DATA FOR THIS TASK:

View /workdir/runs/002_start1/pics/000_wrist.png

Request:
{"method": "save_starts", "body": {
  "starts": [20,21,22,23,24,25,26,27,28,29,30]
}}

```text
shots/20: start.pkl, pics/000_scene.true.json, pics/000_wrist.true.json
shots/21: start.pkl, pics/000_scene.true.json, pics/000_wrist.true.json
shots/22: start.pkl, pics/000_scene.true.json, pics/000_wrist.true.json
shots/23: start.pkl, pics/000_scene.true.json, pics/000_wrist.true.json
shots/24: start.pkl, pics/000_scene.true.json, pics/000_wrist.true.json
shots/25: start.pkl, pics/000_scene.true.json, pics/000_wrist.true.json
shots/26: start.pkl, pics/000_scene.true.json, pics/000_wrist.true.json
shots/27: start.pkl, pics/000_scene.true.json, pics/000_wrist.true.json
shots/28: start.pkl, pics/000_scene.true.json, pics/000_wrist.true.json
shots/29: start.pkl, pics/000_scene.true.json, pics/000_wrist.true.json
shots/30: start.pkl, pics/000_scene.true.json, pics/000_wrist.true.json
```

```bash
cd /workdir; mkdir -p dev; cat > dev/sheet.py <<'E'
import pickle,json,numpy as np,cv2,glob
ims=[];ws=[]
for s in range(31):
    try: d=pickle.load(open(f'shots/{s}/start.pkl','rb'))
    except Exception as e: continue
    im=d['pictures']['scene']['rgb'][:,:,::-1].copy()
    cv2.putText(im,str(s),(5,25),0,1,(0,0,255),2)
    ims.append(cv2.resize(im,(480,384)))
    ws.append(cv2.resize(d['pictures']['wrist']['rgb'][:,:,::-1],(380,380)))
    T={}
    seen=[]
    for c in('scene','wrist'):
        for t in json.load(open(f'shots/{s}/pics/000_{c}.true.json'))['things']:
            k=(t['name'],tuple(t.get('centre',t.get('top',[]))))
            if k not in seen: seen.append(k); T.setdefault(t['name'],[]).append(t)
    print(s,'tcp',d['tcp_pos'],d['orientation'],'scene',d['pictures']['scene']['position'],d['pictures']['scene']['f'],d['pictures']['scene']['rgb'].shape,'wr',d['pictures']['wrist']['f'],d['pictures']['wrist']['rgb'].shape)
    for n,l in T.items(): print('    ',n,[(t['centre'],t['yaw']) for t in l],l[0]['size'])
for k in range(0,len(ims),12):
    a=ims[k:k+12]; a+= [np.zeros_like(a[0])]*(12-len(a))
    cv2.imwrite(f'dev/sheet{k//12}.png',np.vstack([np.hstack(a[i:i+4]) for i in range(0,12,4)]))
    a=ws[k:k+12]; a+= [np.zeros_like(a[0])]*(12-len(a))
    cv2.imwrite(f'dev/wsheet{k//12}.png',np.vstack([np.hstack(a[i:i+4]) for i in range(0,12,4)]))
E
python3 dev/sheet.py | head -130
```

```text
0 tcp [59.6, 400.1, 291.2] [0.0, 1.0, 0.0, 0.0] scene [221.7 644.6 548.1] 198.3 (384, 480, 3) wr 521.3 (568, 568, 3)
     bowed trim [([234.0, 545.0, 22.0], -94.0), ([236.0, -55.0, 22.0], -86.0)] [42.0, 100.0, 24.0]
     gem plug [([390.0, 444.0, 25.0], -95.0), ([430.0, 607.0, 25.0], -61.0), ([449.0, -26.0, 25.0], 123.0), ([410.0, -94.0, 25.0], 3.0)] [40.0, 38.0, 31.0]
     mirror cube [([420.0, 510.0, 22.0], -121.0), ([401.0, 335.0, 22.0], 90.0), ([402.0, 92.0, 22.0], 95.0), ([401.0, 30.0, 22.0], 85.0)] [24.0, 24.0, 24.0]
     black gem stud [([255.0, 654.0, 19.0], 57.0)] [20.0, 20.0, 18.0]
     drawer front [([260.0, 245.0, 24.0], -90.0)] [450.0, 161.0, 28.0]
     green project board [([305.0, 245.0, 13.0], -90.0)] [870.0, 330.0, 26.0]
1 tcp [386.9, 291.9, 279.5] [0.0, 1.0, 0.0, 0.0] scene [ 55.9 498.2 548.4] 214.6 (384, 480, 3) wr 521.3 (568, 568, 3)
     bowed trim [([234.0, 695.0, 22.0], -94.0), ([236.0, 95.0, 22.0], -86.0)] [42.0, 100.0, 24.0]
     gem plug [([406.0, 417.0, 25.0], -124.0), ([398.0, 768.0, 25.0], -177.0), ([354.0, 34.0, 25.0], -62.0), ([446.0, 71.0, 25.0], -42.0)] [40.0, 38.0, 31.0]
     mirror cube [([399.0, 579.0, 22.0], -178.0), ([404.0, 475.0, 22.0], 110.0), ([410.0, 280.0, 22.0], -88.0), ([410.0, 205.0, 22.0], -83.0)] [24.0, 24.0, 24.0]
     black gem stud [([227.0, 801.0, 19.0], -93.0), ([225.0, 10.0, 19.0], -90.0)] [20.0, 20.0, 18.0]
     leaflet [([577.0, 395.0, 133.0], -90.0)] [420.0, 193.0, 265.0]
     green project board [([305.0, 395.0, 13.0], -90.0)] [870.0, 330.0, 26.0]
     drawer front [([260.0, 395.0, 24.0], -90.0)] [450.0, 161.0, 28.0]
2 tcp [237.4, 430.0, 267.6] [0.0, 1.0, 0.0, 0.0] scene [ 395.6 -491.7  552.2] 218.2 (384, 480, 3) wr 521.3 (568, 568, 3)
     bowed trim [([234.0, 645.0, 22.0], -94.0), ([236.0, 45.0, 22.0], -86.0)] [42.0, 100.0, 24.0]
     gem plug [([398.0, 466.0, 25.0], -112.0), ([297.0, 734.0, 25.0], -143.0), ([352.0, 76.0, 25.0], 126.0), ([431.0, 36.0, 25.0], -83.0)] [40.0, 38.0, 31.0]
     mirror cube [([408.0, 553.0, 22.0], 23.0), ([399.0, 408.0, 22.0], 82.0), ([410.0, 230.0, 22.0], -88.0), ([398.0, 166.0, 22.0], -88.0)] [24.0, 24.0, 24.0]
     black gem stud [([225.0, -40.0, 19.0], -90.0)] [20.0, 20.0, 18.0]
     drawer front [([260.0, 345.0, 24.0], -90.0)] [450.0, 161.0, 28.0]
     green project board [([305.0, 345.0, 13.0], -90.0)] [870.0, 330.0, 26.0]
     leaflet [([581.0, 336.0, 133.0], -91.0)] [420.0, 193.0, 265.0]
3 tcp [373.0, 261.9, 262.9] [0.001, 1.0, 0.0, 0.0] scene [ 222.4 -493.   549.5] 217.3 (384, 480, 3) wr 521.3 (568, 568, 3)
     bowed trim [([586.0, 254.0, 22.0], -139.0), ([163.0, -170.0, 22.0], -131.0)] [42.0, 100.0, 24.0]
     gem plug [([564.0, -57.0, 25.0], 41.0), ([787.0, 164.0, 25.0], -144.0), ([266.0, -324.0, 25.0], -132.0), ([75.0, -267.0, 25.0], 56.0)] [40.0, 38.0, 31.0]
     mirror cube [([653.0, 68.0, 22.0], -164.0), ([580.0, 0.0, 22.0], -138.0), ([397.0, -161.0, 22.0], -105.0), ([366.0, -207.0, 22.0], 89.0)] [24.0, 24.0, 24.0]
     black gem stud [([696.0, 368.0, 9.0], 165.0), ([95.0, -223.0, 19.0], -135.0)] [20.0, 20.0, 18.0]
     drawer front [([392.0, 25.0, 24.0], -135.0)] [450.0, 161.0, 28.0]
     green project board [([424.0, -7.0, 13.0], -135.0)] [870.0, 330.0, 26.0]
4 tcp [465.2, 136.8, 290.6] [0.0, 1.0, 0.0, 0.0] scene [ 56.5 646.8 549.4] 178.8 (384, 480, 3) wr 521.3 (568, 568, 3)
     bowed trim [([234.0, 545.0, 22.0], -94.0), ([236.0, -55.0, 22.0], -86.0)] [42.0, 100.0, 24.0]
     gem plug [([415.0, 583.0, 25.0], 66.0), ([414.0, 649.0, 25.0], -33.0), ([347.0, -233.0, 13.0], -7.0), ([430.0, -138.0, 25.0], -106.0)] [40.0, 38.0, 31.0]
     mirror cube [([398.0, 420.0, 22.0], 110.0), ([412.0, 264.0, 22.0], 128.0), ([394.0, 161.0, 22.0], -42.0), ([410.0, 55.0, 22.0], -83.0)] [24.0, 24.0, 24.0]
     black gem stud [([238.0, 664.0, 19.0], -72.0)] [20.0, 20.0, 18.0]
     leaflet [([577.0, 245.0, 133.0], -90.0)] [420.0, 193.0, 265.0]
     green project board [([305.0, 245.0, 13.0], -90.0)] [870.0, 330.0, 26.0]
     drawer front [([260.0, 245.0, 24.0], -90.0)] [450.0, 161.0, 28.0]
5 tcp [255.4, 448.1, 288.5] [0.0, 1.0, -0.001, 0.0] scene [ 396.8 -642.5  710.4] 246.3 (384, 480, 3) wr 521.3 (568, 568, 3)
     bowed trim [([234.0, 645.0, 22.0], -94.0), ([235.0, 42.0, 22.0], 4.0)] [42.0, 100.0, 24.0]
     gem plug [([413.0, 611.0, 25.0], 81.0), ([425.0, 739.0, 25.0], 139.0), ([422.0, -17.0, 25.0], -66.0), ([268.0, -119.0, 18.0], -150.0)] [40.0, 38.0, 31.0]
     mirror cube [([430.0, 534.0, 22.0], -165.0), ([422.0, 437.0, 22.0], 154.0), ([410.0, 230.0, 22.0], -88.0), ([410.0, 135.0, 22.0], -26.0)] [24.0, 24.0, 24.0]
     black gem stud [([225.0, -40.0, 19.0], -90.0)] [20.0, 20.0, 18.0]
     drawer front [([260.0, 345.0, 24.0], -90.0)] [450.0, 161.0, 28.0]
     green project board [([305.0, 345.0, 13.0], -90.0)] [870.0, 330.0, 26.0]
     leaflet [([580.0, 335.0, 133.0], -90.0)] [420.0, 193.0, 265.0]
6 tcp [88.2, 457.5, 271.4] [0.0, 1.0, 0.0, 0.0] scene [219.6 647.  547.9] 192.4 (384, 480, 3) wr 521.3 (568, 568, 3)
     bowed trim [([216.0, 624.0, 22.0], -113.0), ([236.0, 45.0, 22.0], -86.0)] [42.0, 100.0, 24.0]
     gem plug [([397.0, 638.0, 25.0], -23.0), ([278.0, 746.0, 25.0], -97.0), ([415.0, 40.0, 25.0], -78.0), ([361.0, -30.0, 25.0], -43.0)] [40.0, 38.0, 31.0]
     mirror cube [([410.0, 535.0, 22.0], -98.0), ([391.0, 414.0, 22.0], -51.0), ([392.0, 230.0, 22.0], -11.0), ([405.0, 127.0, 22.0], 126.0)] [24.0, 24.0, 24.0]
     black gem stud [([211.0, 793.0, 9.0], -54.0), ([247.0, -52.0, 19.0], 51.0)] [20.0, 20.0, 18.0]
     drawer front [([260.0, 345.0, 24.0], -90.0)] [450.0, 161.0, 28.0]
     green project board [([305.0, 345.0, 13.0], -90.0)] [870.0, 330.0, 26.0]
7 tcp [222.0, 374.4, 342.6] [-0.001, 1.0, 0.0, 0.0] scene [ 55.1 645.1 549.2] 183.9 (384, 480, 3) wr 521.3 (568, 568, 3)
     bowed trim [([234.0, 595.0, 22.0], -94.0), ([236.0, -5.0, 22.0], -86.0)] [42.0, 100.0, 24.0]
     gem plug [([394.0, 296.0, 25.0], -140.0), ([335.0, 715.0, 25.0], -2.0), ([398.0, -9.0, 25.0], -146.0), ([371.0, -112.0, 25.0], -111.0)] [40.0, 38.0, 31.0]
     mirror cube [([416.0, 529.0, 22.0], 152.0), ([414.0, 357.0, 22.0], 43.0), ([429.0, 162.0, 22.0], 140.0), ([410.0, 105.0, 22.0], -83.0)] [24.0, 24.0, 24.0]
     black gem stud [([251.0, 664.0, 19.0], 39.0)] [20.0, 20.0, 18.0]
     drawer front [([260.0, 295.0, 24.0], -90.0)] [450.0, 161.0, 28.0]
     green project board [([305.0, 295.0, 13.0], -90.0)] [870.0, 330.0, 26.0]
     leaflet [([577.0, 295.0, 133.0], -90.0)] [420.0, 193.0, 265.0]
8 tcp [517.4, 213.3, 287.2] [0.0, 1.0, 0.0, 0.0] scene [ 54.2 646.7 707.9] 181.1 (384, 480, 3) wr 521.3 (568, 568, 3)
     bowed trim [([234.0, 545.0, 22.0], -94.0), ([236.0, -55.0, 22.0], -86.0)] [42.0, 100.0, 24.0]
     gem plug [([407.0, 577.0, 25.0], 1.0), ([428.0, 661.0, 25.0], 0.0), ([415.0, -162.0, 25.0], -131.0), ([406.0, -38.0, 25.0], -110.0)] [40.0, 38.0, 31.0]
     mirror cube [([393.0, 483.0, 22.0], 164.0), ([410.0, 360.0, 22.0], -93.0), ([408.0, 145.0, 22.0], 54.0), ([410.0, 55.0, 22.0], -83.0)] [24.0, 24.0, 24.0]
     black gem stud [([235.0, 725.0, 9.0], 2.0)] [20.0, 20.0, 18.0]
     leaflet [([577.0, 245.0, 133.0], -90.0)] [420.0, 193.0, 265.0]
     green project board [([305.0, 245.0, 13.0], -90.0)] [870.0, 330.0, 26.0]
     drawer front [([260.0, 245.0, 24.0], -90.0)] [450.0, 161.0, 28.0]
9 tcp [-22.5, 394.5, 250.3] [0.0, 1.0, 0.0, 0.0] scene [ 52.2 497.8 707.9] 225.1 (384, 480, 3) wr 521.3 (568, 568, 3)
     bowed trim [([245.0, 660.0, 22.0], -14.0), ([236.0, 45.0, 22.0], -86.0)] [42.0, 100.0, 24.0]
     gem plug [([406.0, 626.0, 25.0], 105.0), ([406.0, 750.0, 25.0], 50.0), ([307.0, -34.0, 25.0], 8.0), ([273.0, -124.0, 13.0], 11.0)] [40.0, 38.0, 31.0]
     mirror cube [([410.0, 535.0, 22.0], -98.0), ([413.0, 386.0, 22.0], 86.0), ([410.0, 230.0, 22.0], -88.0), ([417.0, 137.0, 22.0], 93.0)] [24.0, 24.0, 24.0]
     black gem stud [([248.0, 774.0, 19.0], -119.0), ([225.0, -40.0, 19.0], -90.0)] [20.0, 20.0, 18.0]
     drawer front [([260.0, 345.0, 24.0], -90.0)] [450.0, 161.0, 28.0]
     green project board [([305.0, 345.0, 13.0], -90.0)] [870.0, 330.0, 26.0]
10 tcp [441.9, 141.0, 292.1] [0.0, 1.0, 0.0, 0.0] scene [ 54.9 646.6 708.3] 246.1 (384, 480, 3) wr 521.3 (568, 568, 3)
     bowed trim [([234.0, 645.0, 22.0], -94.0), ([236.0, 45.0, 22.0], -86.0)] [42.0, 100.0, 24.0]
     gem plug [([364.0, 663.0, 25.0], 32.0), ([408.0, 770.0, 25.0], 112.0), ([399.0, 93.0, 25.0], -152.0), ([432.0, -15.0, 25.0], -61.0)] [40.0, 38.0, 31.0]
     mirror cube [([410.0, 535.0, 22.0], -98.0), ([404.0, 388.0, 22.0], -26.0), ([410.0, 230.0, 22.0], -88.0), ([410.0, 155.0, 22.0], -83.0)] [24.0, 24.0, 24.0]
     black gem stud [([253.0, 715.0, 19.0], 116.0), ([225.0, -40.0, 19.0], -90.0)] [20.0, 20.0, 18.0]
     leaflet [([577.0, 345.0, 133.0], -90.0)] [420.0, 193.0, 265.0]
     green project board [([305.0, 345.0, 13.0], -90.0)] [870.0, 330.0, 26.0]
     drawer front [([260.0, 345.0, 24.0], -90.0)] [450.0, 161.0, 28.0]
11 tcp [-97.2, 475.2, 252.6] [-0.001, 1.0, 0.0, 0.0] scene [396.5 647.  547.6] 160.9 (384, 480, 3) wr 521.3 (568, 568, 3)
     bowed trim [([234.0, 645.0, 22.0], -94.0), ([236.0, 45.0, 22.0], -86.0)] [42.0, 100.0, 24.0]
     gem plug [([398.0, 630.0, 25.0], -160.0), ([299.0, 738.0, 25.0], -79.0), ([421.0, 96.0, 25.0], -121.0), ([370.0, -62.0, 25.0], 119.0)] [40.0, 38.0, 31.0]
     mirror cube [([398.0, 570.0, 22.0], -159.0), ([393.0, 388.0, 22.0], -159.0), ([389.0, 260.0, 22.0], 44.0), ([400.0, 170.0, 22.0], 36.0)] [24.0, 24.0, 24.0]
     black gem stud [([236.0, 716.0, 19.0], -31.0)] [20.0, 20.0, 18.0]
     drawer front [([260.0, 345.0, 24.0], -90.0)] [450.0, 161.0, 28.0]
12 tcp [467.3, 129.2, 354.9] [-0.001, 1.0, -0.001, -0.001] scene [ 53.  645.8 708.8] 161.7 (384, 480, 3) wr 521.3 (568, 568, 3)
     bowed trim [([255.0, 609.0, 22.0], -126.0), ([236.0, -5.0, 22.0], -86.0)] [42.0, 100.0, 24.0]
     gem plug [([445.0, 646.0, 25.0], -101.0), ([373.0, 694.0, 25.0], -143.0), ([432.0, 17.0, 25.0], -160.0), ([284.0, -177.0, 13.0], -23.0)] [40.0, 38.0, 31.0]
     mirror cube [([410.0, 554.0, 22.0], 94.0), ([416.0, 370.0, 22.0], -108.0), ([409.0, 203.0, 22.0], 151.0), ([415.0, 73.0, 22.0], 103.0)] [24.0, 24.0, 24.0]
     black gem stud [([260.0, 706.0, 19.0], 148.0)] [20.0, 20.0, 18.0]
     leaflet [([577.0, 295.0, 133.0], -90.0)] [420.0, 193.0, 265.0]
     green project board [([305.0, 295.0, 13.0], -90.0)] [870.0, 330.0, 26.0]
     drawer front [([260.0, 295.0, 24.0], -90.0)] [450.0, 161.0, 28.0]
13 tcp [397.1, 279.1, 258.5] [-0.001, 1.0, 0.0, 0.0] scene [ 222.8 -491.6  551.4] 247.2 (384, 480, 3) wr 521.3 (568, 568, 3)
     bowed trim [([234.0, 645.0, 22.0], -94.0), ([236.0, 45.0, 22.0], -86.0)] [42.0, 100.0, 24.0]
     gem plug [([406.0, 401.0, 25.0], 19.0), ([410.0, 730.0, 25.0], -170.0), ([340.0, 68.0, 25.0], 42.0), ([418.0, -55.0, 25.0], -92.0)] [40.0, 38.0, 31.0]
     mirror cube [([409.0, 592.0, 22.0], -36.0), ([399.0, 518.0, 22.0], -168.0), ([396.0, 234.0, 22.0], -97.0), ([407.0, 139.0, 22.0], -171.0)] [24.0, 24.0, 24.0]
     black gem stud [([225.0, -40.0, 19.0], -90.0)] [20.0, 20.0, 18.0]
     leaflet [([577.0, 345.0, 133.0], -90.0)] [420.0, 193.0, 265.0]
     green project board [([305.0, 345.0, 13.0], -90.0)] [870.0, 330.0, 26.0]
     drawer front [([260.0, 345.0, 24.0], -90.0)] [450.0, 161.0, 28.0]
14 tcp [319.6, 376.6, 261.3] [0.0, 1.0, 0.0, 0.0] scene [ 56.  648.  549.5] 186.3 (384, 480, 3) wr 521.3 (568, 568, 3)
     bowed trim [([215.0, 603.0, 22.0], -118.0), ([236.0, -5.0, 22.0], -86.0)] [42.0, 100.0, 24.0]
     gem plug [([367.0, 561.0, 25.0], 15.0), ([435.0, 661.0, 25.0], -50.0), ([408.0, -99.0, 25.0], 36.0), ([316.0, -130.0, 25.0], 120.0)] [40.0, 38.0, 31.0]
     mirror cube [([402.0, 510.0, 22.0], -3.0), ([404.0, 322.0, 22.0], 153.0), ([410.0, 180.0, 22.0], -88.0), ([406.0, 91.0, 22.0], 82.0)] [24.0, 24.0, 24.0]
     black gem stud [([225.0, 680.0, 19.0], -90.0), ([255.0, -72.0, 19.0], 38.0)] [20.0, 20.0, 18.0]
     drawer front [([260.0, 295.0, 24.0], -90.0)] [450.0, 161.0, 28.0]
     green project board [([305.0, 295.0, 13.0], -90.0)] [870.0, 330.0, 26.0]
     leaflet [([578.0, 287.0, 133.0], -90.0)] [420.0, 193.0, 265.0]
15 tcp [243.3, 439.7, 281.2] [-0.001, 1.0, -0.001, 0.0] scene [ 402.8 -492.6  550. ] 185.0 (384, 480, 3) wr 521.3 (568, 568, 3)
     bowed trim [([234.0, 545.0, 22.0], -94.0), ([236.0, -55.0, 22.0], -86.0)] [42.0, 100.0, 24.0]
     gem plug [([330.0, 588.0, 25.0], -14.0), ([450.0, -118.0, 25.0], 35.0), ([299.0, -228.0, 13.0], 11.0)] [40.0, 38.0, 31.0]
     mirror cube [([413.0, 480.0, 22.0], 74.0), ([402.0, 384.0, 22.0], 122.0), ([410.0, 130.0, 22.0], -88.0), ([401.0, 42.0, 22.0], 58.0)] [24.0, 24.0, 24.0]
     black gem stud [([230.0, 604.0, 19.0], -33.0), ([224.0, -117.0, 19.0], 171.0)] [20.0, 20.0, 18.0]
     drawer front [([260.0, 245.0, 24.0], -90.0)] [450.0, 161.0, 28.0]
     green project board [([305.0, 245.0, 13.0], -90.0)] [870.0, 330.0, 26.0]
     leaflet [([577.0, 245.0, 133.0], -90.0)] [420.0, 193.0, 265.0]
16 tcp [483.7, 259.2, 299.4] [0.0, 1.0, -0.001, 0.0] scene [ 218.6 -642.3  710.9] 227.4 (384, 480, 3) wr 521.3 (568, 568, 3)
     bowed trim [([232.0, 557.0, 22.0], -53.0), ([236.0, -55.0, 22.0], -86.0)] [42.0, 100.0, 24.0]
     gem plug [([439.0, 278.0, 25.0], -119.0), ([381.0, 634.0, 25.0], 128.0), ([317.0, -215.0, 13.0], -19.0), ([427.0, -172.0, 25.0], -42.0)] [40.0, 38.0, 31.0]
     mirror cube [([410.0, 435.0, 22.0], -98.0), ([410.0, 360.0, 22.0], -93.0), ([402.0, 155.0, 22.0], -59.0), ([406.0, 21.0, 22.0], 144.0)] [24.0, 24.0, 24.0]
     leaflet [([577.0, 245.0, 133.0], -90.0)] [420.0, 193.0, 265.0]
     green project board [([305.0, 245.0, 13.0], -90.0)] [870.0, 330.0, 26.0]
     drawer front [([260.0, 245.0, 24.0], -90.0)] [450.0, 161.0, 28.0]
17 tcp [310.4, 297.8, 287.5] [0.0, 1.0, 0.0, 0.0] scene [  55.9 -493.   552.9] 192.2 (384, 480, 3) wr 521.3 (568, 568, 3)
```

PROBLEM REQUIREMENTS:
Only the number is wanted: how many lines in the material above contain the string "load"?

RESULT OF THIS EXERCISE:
2